Щелкалов взял преспокойно эту пачку, засунул ее в карман, надел шляпу, пожал нам руки и вышел, мурлыча ту же арию, с которой вошел.

– Каков!.. – сказал господин с злым языком, обращаясь ко мне и смеясь, – а ведь мог бы быть порядочным человеком, если б его взять в хорошие руки лет десять тому назад; теперь, конечно, поздно, он уж никуда не годится… и, наверно, кончит плохо…

– Вы его, однако ж, жестоко отделали! – заметил я.

– Да что! ему это нипочем, с него все как с гуся вода; он сначала как будто тронулся немножко, а потом опять стал кобениться… Я его знаю с детства; человек он в самом деле не глупый, но от пошлости и пустоты жизни у него уже начинают тупеть и слабеть умственные способности и, что всего хуже, стираться чувство чести.
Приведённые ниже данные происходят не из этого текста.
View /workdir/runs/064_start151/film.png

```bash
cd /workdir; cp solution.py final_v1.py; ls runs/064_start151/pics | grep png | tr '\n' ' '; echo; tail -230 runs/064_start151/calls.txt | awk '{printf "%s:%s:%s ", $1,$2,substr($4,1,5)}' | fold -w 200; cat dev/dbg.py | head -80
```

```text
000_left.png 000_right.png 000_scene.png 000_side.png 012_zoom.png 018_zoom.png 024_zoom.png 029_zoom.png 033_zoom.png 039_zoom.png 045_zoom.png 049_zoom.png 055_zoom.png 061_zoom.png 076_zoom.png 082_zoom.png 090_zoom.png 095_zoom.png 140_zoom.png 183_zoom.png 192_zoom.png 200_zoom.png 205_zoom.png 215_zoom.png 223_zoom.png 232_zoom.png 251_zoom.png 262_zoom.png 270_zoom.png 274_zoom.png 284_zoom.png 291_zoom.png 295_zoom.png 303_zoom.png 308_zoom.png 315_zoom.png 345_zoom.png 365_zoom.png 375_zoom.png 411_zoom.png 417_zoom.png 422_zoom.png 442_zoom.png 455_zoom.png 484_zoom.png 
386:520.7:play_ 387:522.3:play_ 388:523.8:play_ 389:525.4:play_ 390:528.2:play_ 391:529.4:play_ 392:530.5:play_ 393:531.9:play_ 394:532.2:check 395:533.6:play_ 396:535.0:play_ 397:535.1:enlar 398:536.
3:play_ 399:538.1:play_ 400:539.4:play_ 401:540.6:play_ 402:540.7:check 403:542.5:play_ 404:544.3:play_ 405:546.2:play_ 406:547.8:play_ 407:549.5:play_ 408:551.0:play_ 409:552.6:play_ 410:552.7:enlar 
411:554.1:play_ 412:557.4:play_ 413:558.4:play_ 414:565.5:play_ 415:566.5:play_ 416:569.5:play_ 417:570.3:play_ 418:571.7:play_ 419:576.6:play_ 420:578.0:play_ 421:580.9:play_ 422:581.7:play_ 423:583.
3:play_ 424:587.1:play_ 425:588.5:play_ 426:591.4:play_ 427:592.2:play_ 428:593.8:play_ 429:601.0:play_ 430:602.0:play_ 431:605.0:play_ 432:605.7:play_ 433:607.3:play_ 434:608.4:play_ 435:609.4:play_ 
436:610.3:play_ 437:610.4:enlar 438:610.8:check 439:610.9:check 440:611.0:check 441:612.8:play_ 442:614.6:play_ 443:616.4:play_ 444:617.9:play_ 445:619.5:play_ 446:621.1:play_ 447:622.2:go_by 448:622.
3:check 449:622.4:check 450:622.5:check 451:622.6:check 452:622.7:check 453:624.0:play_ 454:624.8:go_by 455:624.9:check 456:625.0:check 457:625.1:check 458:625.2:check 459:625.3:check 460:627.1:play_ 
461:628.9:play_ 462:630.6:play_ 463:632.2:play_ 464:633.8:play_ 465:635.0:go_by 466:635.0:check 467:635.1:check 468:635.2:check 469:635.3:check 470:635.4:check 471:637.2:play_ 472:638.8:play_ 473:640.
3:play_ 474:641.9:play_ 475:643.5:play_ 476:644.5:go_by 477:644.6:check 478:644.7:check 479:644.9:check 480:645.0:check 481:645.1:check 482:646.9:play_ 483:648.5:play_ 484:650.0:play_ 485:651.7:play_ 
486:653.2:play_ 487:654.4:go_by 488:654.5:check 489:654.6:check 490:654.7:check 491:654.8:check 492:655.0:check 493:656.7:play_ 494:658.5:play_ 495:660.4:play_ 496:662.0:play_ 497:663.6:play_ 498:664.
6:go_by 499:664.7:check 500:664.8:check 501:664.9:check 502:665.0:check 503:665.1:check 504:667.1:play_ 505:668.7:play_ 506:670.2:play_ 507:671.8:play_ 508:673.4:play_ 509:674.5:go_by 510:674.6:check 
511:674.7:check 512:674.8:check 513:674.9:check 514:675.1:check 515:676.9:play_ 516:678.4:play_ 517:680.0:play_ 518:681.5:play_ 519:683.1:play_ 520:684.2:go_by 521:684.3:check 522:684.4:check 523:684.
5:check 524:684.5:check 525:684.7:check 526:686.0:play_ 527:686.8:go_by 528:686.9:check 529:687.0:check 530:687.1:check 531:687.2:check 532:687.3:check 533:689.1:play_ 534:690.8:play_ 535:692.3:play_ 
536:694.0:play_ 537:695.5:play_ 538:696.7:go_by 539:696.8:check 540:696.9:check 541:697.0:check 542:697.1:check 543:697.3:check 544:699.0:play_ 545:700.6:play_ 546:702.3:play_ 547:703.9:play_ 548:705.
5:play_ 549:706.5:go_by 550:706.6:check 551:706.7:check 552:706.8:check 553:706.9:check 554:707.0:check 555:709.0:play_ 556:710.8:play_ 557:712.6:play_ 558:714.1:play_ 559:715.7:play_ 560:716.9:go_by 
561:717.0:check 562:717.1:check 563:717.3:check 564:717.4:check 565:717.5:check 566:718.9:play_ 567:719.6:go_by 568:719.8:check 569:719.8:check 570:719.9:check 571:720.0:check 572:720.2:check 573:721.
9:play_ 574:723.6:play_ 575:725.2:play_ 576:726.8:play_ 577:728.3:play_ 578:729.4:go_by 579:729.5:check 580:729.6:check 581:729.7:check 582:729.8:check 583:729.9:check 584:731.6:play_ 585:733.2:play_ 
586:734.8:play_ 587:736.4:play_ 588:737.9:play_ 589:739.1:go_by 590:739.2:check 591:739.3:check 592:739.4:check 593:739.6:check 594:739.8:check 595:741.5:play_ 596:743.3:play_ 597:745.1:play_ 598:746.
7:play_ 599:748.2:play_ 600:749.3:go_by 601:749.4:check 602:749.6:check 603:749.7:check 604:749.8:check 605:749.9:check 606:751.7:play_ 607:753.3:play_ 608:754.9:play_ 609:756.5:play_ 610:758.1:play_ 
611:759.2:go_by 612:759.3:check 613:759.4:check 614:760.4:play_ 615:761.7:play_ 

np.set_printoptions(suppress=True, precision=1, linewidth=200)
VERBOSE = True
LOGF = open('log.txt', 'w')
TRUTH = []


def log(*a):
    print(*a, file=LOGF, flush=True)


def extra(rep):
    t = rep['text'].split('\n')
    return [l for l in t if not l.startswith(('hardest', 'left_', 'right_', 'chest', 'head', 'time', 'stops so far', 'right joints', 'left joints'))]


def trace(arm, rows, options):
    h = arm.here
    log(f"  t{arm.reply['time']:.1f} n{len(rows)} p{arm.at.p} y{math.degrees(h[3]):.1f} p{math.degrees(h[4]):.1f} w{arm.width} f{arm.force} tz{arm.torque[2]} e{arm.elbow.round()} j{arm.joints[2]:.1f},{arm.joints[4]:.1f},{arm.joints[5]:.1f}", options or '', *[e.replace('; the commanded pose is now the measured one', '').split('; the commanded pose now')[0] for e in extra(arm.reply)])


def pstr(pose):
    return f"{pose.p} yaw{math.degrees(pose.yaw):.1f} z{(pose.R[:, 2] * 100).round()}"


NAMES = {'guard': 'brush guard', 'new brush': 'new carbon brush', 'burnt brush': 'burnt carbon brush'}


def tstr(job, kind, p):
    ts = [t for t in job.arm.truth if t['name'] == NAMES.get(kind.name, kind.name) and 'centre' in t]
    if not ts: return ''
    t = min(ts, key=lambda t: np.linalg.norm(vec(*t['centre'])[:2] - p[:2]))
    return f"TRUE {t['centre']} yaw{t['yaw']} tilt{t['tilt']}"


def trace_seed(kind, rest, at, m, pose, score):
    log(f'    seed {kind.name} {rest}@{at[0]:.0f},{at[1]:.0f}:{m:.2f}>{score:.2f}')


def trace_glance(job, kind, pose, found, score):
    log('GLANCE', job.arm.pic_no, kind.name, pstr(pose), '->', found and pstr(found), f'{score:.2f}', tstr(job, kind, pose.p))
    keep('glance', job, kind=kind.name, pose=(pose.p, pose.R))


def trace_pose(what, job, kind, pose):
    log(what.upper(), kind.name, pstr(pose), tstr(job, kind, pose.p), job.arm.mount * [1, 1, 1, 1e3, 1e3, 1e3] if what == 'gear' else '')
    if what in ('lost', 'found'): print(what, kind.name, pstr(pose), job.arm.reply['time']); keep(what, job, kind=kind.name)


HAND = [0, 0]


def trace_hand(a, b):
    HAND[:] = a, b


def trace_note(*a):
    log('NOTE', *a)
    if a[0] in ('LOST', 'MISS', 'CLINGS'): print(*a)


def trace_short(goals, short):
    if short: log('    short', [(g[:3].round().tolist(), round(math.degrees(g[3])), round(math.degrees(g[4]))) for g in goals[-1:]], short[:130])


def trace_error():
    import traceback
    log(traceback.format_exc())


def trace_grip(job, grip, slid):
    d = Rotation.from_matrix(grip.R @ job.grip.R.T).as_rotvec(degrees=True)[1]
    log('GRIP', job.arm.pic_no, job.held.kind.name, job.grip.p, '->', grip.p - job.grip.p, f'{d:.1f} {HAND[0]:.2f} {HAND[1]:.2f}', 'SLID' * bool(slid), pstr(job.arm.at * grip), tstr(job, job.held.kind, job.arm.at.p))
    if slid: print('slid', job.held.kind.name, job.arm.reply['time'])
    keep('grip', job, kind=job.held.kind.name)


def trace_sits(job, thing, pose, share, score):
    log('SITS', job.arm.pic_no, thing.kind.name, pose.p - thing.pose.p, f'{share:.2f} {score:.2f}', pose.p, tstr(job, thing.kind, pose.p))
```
Он теперь не может сосредоточить свои мысли ни на чем, ни над чем не в состоянии задуматься серьезно – хоть на четверть часа… Рысак, кольцо, старая саксонская или китайская кукла, Дарья Александровна – мгновенно изгоняют из его головы всякую мысль. Сердце у него также доброе, но что в этом сердце?.. С ним часто бывает так, что у него один целковый в кармане, встретится нищий – и он отдаст ему этот последний целковый… мне это случалось видеть не раз, и отдаст именно по влечению сердца… разве с небольшою примесью другого ощущения, никогда не оставляющего его – желания показать, что ему деньги нипочем. А иногда у него набит карман деньгами, вот как сегодня, – занятыми, но это, правда, редко, и он не даст гривенника человеку, умирающему с голоду; у него все случайно, все зависит от минуты. Передо мной он не скрывает своих плохих дел и на днях меня ужасно рассмешил: говорит, что непременно займется делом… каким бы вы думали? вы не угадаете ни за что… будет писать статьи для журналов; у него, видите ли, много исторических материалов, напечатает свои стихи и за все это получит довольно значительные деньги! И он в самом деле от души верит, что это возможно. Такие признания он делает, впрочем, только мне одному. Он пришел бы в отчаяние, если бы кто-нибудь другой узнал, что ему приходится трудом добывать деньги. Ему за труд получить деньги – стыдно, а обмануть кого-нибудь, занять и не отдать – ничего. Хороша среда, которая вырабатывает такого рода господ.